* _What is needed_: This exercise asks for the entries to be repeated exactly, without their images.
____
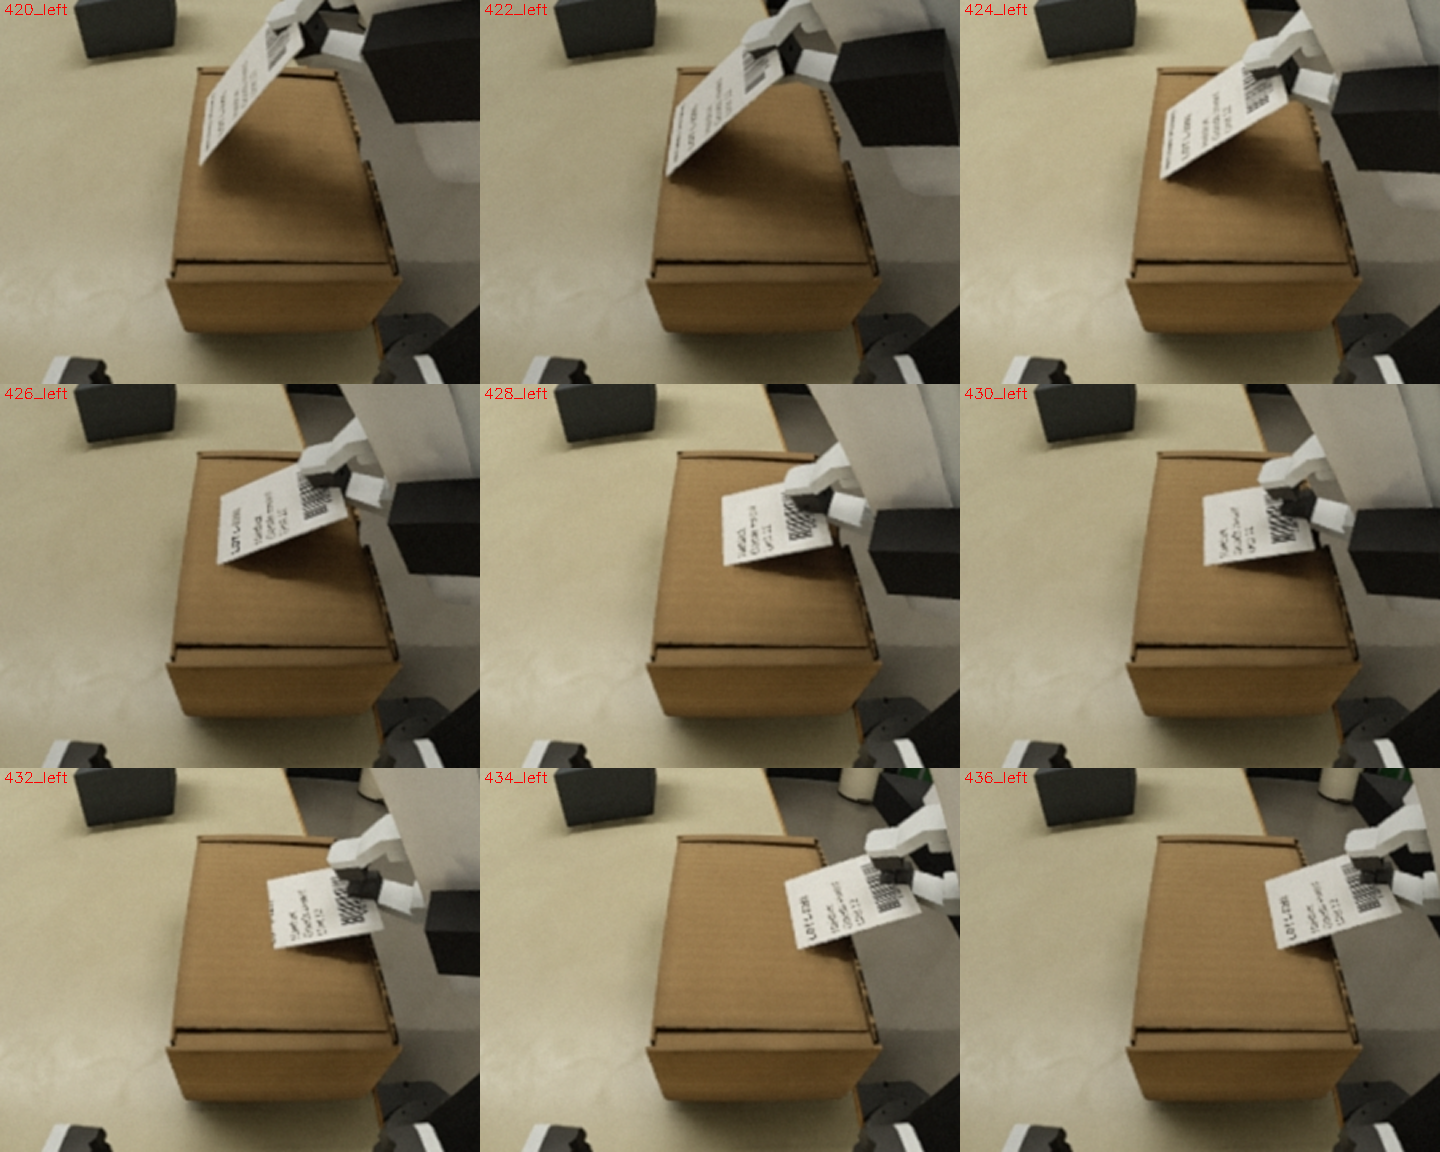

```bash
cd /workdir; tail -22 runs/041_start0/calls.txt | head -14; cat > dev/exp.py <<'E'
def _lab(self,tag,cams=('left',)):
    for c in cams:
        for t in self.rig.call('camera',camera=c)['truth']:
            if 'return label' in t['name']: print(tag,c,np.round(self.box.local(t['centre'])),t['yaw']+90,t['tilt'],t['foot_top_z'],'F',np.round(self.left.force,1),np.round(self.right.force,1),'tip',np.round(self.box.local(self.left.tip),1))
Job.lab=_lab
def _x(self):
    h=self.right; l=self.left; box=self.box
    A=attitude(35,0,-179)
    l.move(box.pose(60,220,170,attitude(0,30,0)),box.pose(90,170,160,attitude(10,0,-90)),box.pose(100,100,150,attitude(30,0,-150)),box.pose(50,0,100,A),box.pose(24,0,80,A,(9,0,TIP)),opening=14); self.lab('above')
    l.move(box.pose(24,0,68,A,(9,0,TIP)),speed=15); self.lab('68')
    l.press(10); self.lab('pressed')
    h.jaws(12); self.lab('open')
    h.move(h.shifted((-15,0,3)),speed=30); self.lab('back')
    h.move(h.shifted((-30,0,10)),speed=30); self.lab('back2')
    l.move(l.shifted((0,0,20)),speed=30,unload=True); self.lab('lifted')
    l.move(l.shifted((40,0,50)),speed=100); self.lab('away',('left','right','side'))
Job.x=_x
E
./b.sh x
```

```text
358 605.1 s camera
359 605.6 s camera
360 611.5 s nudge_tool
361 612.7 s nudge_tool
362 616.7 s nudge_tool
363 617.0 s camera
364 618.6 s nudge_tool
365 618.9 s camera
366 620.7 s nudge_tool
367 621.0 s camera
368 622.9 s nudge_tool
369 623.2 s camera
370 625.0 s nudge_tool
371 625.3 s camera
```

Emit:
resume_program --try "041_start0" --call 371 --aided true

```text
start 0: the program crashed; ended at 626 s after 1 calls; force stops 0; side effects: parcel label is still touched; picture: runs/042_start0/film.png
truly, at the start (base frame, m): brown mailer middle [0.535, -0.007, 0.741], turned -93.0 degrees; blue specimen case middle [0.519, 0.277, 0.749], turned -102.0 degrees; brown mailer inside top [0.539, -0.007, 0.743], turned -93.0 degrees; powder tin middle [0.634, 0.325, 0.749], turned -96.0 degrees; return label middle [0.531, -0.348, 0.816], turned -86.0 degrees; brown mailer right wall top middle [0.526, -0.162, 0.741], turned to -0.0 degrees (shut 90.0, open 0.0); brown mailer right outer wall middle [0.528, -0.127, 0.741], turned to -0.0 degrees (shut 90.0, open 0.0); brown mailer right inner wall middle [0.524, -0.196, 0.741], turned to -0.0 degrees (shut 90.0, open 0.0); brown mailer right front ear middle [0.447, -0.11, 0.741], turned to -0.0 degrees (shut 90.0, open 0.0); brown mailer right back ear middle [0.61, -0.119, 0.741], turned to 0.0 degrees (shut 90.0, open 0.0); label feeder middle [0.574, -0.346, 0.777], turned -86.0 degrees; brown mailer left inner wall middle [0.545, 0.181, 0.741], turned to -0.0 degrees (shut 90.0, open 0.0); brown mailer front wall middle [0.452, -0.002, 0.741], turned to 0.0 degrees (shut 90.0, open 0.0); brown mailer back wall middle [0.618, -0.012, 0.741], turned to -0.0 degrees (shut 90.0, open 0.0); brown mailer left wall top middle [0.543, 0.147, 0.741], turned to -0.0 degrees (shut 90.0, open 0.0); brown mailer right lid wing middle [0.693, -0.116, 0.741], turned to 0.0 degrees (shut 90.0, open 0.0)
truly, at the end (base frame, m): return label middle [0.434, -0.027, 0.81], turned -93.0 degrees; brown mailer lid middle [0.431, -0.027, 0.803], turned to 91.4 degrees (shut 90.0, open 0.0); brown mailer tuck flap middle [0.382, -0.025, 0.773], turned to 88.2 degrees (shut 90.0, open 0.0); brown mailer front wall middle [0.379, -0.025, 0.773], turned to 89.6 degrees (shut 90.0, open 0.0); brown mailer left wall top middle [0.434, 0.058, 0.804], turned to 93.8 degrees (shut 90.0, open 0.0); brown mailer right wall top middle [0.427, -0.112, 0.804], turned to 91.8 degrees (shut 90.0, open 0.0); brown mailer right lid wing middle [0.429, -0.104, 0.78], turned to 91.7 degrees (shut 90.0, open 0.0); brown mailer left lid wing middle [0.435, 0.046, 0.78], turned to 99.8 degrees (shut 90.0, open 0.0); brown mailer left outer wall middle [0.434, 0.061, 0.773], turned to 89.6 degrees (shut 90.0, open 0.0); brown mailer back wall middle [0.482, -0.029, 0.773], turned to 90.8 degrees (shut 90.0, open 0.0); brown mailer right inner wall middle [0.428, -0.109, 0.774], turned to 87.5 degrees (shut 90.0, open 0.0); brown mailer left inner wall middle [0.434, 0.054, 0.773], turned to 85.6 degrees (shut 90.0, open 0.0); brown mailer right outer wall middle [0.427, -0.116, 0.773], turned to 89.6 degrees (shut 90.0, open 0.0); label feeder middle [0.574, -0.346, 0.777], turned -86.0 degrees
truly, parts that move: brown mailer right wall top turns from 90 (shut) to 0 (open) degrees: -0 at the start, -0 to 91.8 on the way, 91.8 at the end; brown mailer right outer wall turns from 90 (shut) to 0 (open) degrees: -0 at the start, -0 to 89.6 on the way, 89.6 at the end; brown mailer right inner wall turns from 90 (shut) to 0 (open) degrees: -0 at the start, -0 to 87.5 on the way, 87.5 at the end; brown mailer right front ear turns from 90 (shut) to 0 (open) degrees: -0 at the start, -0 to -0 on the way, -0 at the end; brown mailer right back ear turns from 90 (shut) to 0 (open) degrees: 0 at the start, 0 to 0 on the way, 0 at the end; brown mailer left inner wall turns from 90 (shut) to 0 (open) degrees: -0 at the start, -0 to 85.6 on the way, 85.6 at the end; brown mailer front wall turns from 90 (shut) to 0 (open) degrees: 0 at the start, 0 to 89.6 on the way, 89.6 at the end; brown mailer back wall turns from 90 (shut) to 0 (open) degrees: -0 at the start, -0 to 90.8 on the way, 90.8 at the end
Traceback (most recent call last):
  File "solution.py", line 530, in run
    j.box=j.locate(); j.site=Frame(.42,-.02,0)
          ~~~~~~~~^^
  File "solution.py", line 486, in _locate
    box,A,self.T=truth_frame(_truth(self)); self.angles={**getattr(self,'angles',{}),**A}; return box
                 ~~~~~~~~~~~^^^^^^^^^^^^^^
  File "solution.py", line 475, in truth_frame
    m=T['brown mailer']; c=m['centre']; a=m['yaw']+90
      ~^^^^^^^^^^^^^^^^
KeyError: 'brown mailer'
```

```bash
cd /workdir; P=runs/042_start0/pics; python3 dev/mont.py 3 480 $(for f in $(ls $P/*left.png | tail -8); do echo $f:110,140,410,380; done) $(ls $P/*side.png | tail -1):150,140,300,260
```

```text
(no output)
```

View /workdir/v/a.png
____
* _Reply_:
```bash
cd /workdir; tail -22 runs/041_start0/calls.txt | head -14; cat > dev/exp.py <<'E'
def _lab(self,tag,cams=('left',)):
    for c in cams:
        for t in self.rig.call('camera',camera=c)['truth']:
            if 'return label' in t['name']: print(tag,c,np.round(self.box.local(t['centre'])),t['yaw']+90,t['tilt'],t['foot_top_z'],'F',np.round(self.left.force,1),np.round(self.right.force,1),'tip',np.round(self.box.local(self.left.tip),1))
Job.lab=_lab
def _x(self):
    h=self.right; l=self.left; box=self.box
    A=attitude(35,0,-179)
    l.move(box.pose(60,220,170,attitude(0,30,0)),box.pose(90,170,160,attitude(10,0,-90)),box.pose(100,100,150,attitude(30,0,-150)),box.pose(50,0,100,A),box.pose(24,0,80,A,(9,0,TIP)),opening=14); self.lab('above')
    l.move(box.pose(24,0,68,A,(9,0,TIP)),speed=15); self.lab('68')
    l.press(10); self.lab('pressed')
    h.jaws(12); self.lab('open')
    h.move(h.shifted((-15,0,3)),speed=30); self.lab('back')
    h.move(h.shifted((-30,0,10)),speed=30); self.lab('back2')
    l.move(l.shifted((0,0,20)),speed=30,unload=True); self.lab('lifted')
    l.move(l.shifted((40,0,50)),speed=100); self.lab('away',('left','right','side'))
Job.x=_x
E
./b.sh x
```

```text
358 605.1 s camera
359 605.6 s camera
360 611.5 s nudge_tool
361 612.7 s nudge_tool
362 616.7 s nudge_tool
363 617.0 s camera
364 618.6 s nudge_tool
365 618.9 s camera
366 620.7 s nudge_tool
367 621.0 s camera
368 622.9 s nudge_tool
369 623.2 s camera
370 625.0 s nudge_tool
371 625.3 s camera
```

Emit:
resume_program --try "041_start0" --call 371 --aided true

```text
start 0: the program crashed; ended at 626 s after 1 calls; force stops 0; side effects: parcel label is still touched; picture: runs/042_start0/film.png
truly, at the start (base frame, m): brown mailer middle [0.535, -0.007, 0.741], turned -93.0 degrees; blue specimen case middle [0.519, 0.277, 0.749], turned -102.0 degrees; brown mailer inside top [0.539, -0.007, 0.743], turned -93.0 degrees; powder tin middle [0.634, 0.325, 0.749], turned -96.0 degrees; return label middle [0.531, -0.348, 0.816], turned -86.0 degrees; brown mailer right wall top middle [0.526, -0.162, 0.741], turned to -0.0 degrees (shut 90.0, open 0.0); brown mailer right outer wall middle [0.528, -0.127, 0.741], turned to -0.0 degrees (shut 90.0, open 0.0); brown mailer right inner wall middle [0.524, -0.196, 0.741], turned to -0.0 degrees (shut 90.0, open 0.0); brown mailer right front ear middle [0.447, -0.11, 0.741], turned to -0.0 degrees (shut 90.0, open 0.0); brown mailer right back ear middle [0.61, -0.119, 0.741], turned to 0.0 degrees (shut 90.0, open 0.0); label feeder middle [0.574, -0.346, 0.777], turned -86.0 degrees; brown mailer left inner wall middle [0.545, 0.181, 0.741], turned to -0.0 degrees (shut 90.0, open 0.0); brown mailer front wall middle [0.452, -0.002, 0.741], turned to 0.0 degrees (shut 90.0, open 0.0); brown mailer back wall middle [0.618, -0.012, 0.741], turned to -0.0 degrees (shut 90.0, open 0.0); brown mailer left wall top middle [0.543, 0.147, 0.741], turned to -0.0 degrees (shut 90.0, open 0.0); brown mailer right lid wing middle [0.693, -0.116, 0.741], turned to 0.0 degrees (shut 90.0, open 0.0)
truly, at the end (base frame, m): return label middle [0.434, -0.027, 0.81], turned -93.0 degrees; brown mailer lid middle [0.431, -0.027, 0.803], turned to 91.4 degrees (shut 90.0, open 0.0); brown mailer tuck flap middle [0.382, -0.025, 0.773], turned to 88.2 degrees (shut 90.0, open 0.0); brown mailer front wall middle [0.379, -0.025, 0.773], turned to 89.6 degrees (shut 90.0, open 0.0); brown mailer left wall top middle [0.434, 0.058, 0.804], turned to 93.8 degrees (shut 90.0, open 0.0); brown mailer right wall top middle [0.427, -0.112, 0.804], turned to 91.8 degrees (shut 90.0, open 0.0); brown mailer right lid wing middle [0.429, -0.104, 0.78], turned to 91.7 degrees (shut 90.0, open 0.0); brown mailer left lid wing middle [0.435, 0.046, 0.78], turned to 99.8 degrees (shut 90.0, open 0.0); brown mailer left outer wall middle [0.434, 0.061, 0.773], turned to 89.6 degrees (shut 90.0, open 0.0); brown mailer back wall middle [0.482, -0.029, 0.773], turned to 90.8 degrees (shut 90.0, open 0.0); brown mailer right inner wall middle [0.428, -0.109, 0.774], turned to 87.5 degrees (shut 90.0, open 0.0); brown mailer left inner wall middle [0.434, 0.054, 0.773], turned to 85.6 degrees (shut 90.0, open 0.0); brown mailer right outer wall middle [0.427, -0.116, 0.773], turned to 89.6 degrees (shut 90.0, open 0.0); label feeder middle [0.574, -0.346, 0.777], turned -86.0 degrees
truly, parts that move: brown mailer right wall top turns from 90 (shut) to 0 (open) degrees: -0 at the start, -0 to 91.8 on the way, 91.8 at the end; brown mailer right outer wall turns from 90 (shut) to 0 (open) degrees: -0 at the start, -0 to 89.6 on the way, 89.6 at the end; brown mailer right inner wall turns from 90 (shut) to 0 (open) degrees: -0 at the start, -0 to 87.5 on the way, 87.5 at the end; brown mailer right front ear turns from 90 (shut) to 0 (open) degrees: -0 at the start, -0 to -0 on the way, -0 at the end; brown mailer right back ear turns from 90 (shut) to 0 (open) degrees: 0 at the start, 0 to 0 on the way, 0 at the end; brown mailer left inner wall turns from 90 (shut) to 0 (open) degrees: -0 at the start, -0 to 85.6 on the way, 85.6 at the end; brown mailer front wall turns from 90 (shut) to 0 (open) degrees: 0 at the start, 0 to 89.6 on the way, 89.6 at the end; brown mailer back wall turns from 90 (shut) to 0 (open) degrees: -0 at the start, -0 to 90.8 on the way, 90.8 at the end
Traceback (most recent call last):
  File "solution.py", line 530, in run
    j.box=j.locate(); j.site=Frame(.42,-.02,0)
          ~~~~~~~~^^
  File "solution.py", line 486, in _locate
    box,A,self.T=truth_frame(_truth(self)); self.angles={**getattr(self,'angles',{}),**A}; return box
                 ~~~~~~~~~~~^^^^^^^^^^^^^^
  File "solution.py", line 475, in truth_frame
    m=T['brown mailer']; c=m['centre']; a=m['yaw']+90
      ~^^^^^^^^^^^^^^^^
KeyError: 'brown mailer'
```

```bash
cd /workdir; P=runs/042_start0/pics; python3 dev/mont.py 3 480 $(for f in $(ls $P/*left.png | tail -8); do echo $f:110,140,410,380; done) $(ls $P/*side.png | tail -1):150,140,300,260
```

```text
(no output)
```

View /workdir/v/a.png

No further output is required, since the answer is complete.